The US role in the war to starve the Yemeni people into submission has developed behind the backs of the American people, with the complicity of the Congress, both major political parties and the corporate media. Support for the war began under the Obama administration and has only escalated under Trump.
Last week, Democrats and Republicans in the House of Representatives overwhelmingly approved a cowardly and toothless resolution that called for an end to actions in Yemen “inconsistent with the laws of armed conflict” and “unobstructed access for humanitarian organizations,” while praising the Saudi regime and denouncing Iran.

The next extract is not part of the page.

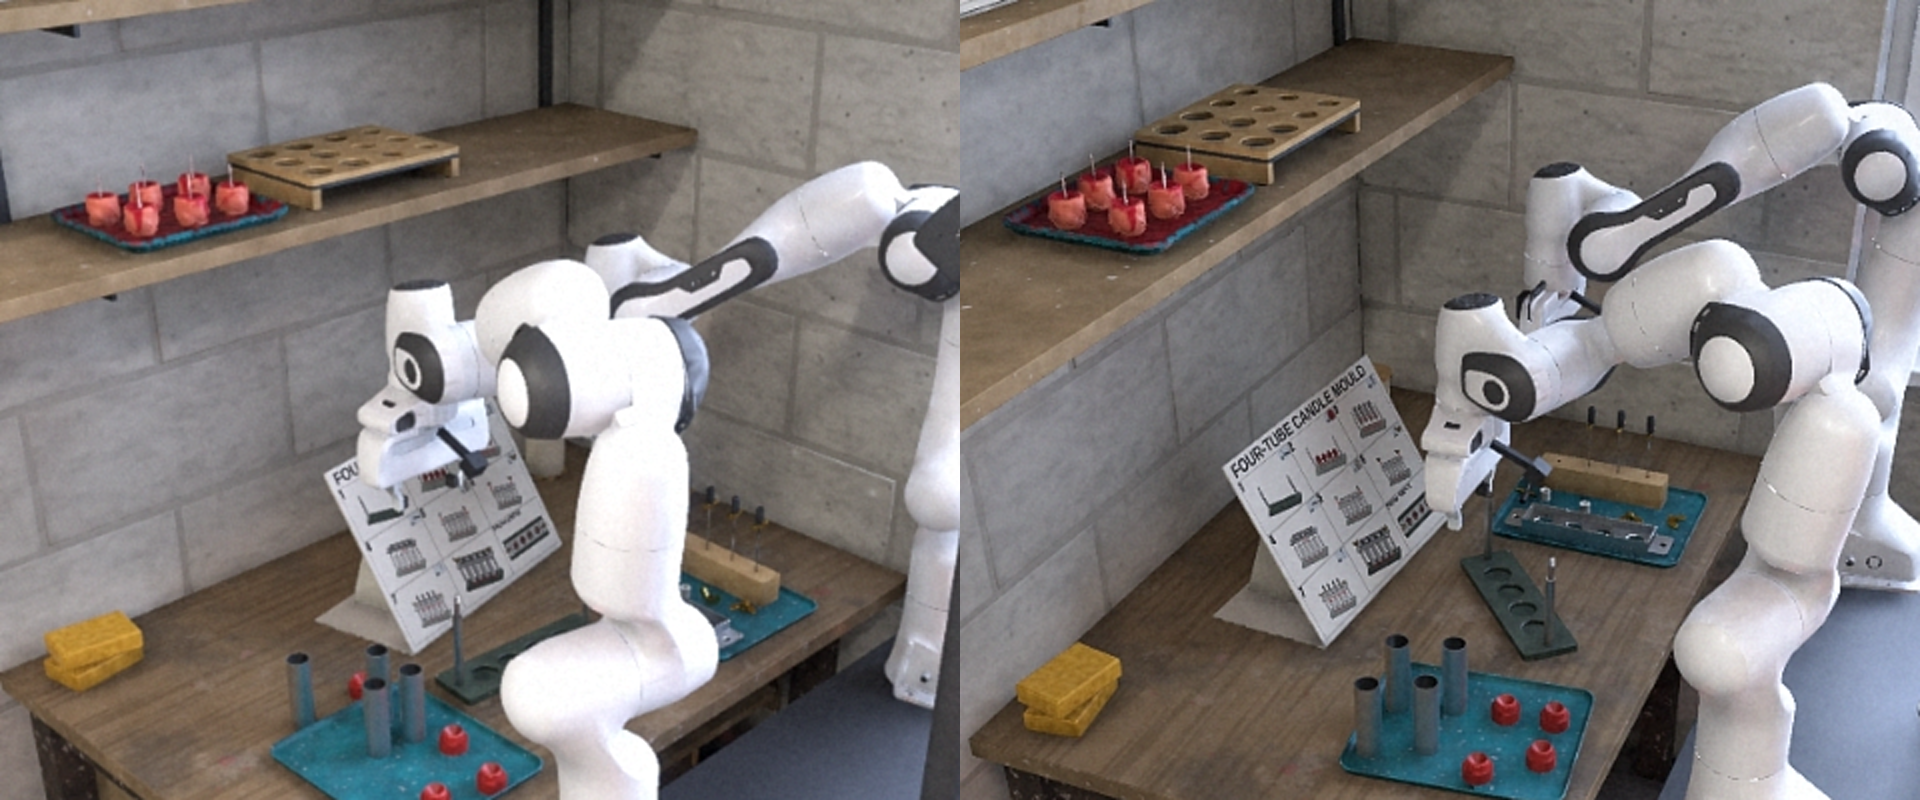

While the initial bill included language threatening a cut-off of military support to the Saudi aggression, that was stripped from the legislation, as was a reference to the 1973 War Powers Act, which requires the US president to end foreign military interventions within 60 days unless they are approved by Congress. The bill that was passed merely noted impotently:
“To date, Congress has not enacted specific legislation authorizing the use of military force” in Yemen.
Meanwhile, the CBS News program “60 Minutes” broadcast a segment on Yemen Sunday titled “When Food Is Used as a Weapon,” which managed to present a stark picture of the intense human suffering in Yemen, while deliberately obscuring the fact that the US is fully complicit in inflicting these conditions upon the Yemeni people. Not a word was said in the broadcast about direct US military participation in the Saudi war or the massive arms deals that have allowed it to continue.
This deliberate misinformation from the politicians and the media is designed to keep the American public in the dark as Washington creates the conditions for a new region-wide war against Iran that could rapidly eclipse the immense carnage inflicted upon Iraq and Afghanistan, while paving the way to a third world war.